The room goes quiet. I can feel the tension like a physical thing, thick and suffocating. Claire's grip on my hand is almost painful.

I do the only thing I can think of.

I let go of her hand and slide my arm around her waist instead, pulling her into my side.

She fits perfectly. Soft and warm and right, like she was made to be there. She looks up at me, startled, and I look down at her and forget her parents are in the room.

Forget this is fake.

Forget everything except the way she feels against me.

"Nash and I are happy," she says, but she's still looking at me. "That's all that matters."

Her mother makes a soft noise that might be agreement or protest.

Her father clears his throat. "And what is it you do, Nash?"

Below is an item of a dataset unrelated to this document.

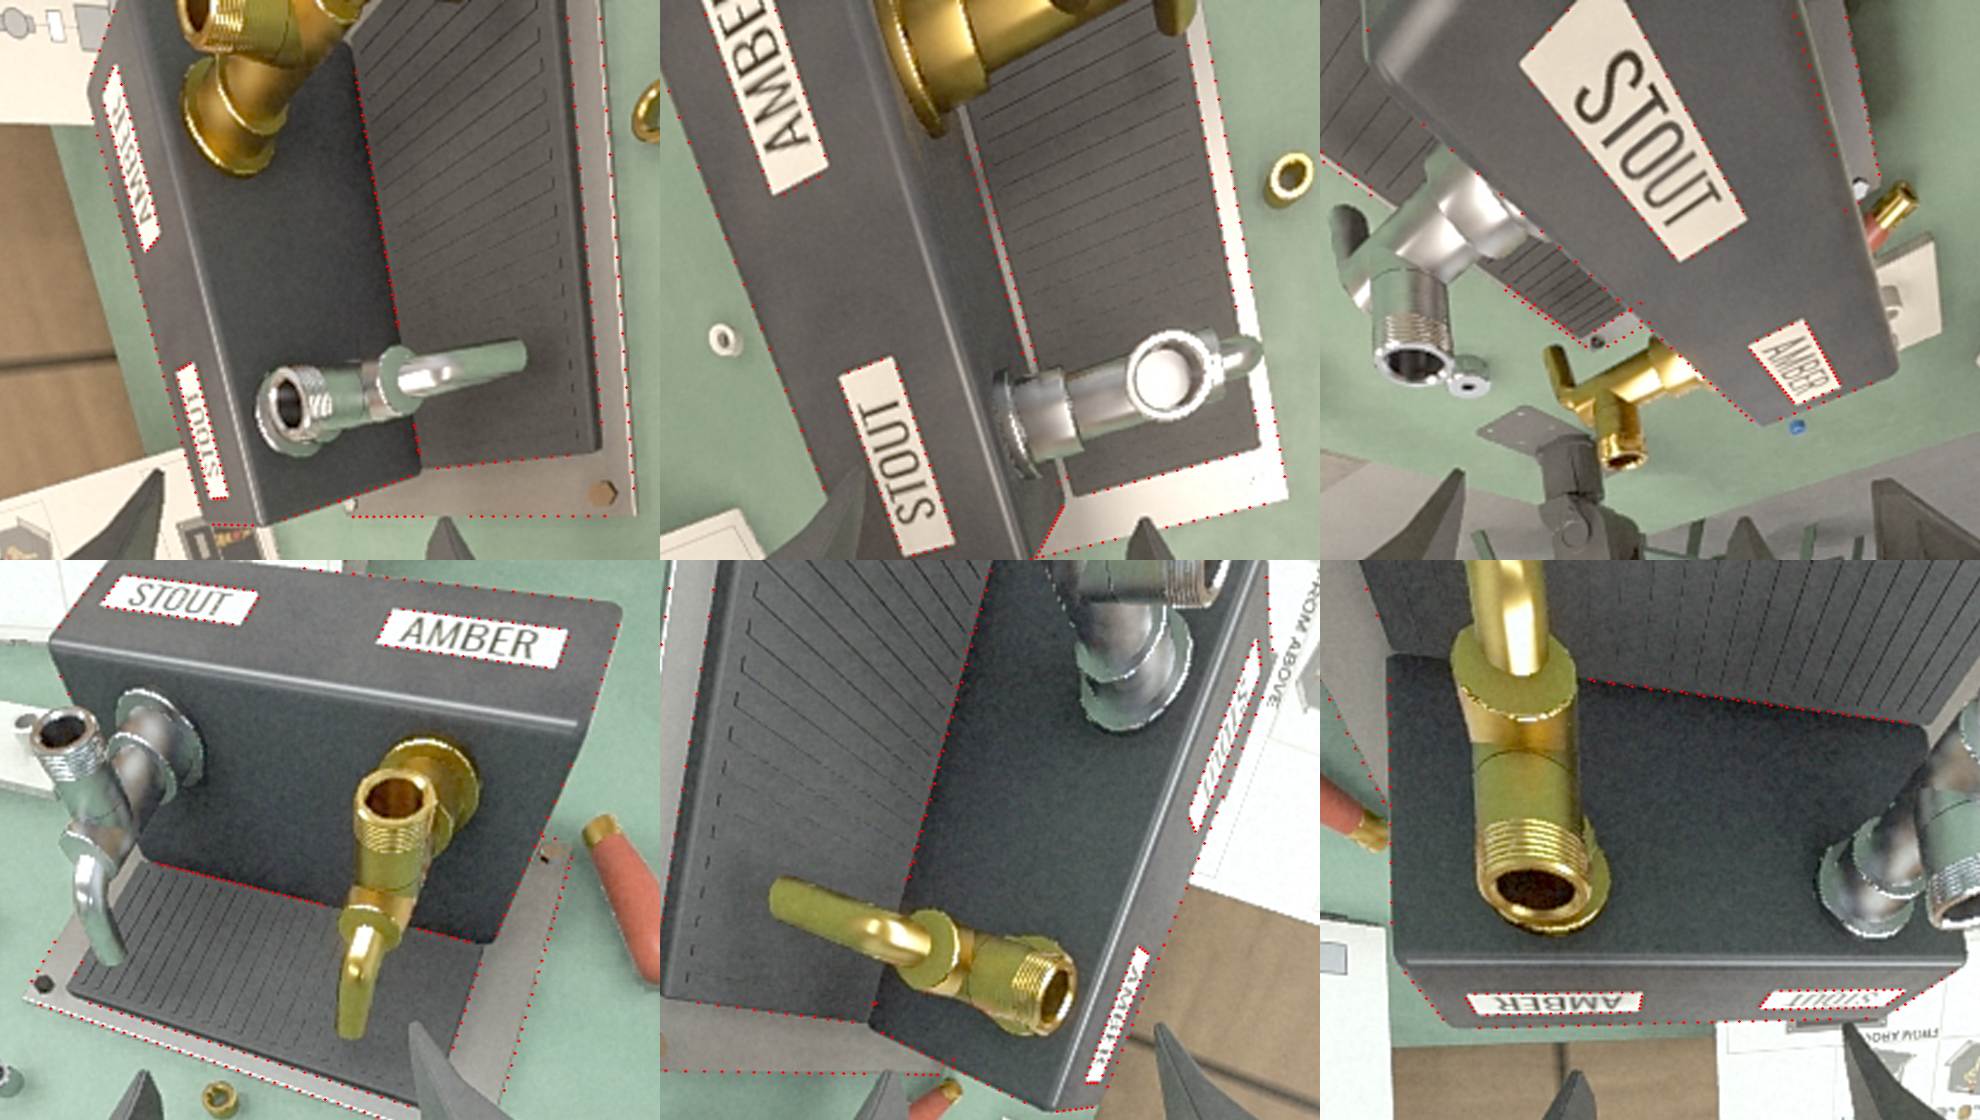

I drag my eyes away from Claire and look at him.

"Odd jobs," I say. "Construction, repairs. Whatever people need."

"So, you're a handyman."

It's not a question. It's a judgment.

"Something like that."

"And before that?"

"Firefighter."

That makes him pause. Just for a second.

"Retired?"

"Yeah."

"Why?"

Because my knees gave out. Because I couldn't breathe right anymore. Because I watched my captain die and I couldn't save him.

"Body couldn't handle it anymore," I say instead.

Claire's hand comes up to rest on my chest, right over the scar that no one can see through my shirt.

"He's a hero," she says firmly. "He saved people."

Her mother's expression softens. Just a fraction. Her father still looks like he's calculating my net worth and finding it lacking.

"Well," her mother says. "This is certainly... unexpected."

"Life's full of surprises," Claire says.

She's still touching me. Her hand is warm through my shirt and I can feel my heartbeat kick up under her palm.

Can she feel it too? Does she know what she's doing to me?

Her father checks his watch. "We should go get settled at the hotel. We'll take you both to dinner tonight. Seven o'clock?"

"We'd love that," Claire says.

No, we wouldn't, I think. But I nod anyway. Because she asked.

And I'd follow her straight into hell if that's where she needed me to go.